An appeals court panel on Thursday invalidated a 2017 ruling that required Glendale city officials to repay ratepayers roughly $60 million for what was then considered an illegal 2013 electricity rate hike and the transfer of electric revenues to its General Fund — but the case isn’t over.
Glendale electric rates adopted in 2007 constituted a partial tax because their inclusion of an annual fund transfer from Glendale Water & Power to the city’s General Fund caused them to exceed the costs of providing service, according to the Second District Court of Appeal.
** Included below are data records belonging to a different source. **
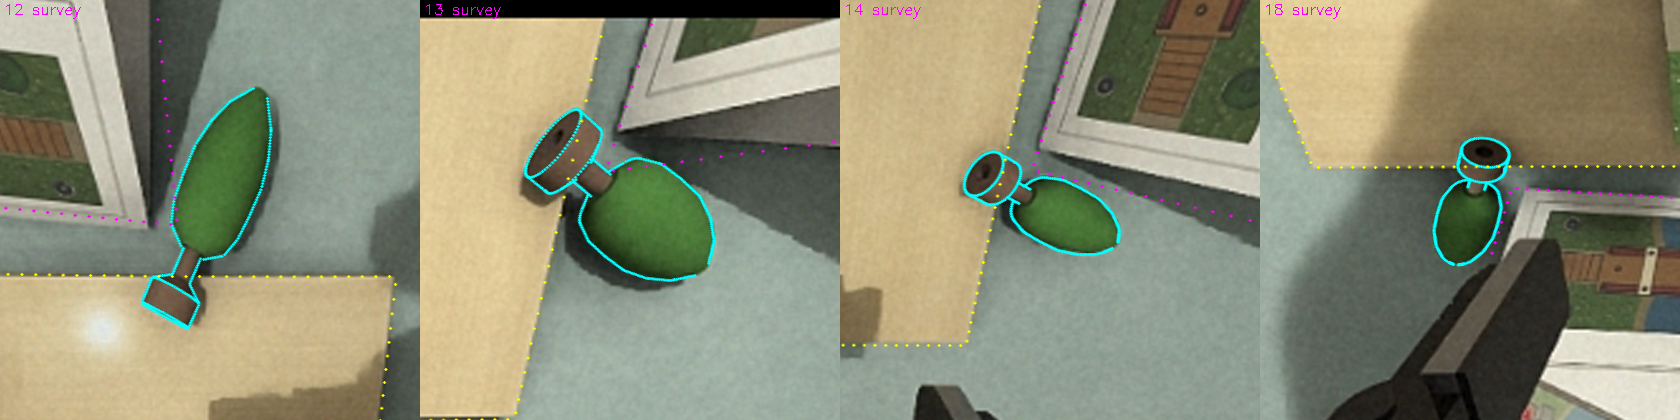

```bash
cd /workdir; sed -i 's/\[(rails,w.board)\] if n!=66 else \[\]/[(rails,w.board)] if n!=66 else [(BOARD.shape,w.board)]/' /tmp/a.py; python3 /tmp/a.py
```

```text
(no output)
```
However, the rates, including the transfer, were adopted before the passage of Proposition 26, under which taxes require two-thirds voter approval. Proposition 26 is not applied retroactively, so the initial inclusion of the transfer cost in the rates is lawful, the appeals court ruled.
That reverses a January 2017 ruling by L.A. Superior Court Judge James Chalfant stating that Glendale officials had violated the city’s charter when they transferred $85 million from the electric revenue fund to its General Fund during fiscal years 2010-14, although the appeals court acknowledged the city violated its charter in other ways.
That leaves open the question of whether or not the rate’s tax increased or was extended after Proposition 26 was adopted, which would trigger a violation of the state law that could result in a new financial judgment against the city.
“The trial court found that the city increased electric rates in 2013, but did not determine whether the city increased the amount of the tax incorporated in those rates,” Justice Carl Moor wrote in a 48-page opinion.
That issue — just one of many in the complex case — will need to go back to the trial court for further proceedings, unless the two sides settle or seek review by the state Supreme Court.
“We consider it a major victory for the [electrical] union and for the Glendale rate payers,” said D. William Heine, an attorney representing a local chapter of the International Brotherhood of Electrical Workers.
“We’re confident that we will show that the tax did increase, if you look at the city’s records,” he added.
The union brought the suit in 2014, following the 2012 layoff of 25 utility employees and operational downsizing that the city claimed was necessary to maintain the financial health of the utility.
At the same time, city officials continued to make annual revenue transfers to the tune of nearly $20 million from the utility to the General Fund.
That suit was consolidated with another case brought by Glendale Coalition for a Better Government, a local watchdog group.
“They raised the rate because they felt the utility needed funds, but at the same time they were draining this constant transfer out of the utility,” said coalition board member Roland Kedikian in October after oral arguments for the appeal were heard.
Michael Colantuono, an attorney representing Glendale, interpreted the opinion as an overall win for the city.
With the court ruling that the General Fund transfer itself was not a tax, “there’s no $60-million credits anymore,” Colantuono said. “It’s going to be a much smaller number — if there’s any number at all.”
According to Colantuono, if the trial court determines there was an increase following 2010, the city would only need to lower its rates back to where they were around 2006, not eliminate the General Fund transfer completely.
Heine disagreed, predicting the award would still be close to $60 million. Because the opinion stated the transfer is still not a cost of service, “it will be the major component of the rates that is in violation,” Heine said.
Because Judge Chalfant ruled that the General Fund transfers were illegal, no analysis of the energy rate’s year-over-year increases were done. Now that number crunching will have to be done, according to the appeals court.
“There wasn’t sufficient data at the court of appeal hearings for [the judges] to make a ruling” on the increase aspect, said Benjamin Benumof, counsel for the coalition.
Glendale will also need to rework its water rates, following a separate opinion from the same appeals court also issued on Thursday rejecting the city’s base rate structure.
According to that opinion, the rates were not based on the cost of service.
The deadline to file for state Supreme Court review of both cases is Feb. 5.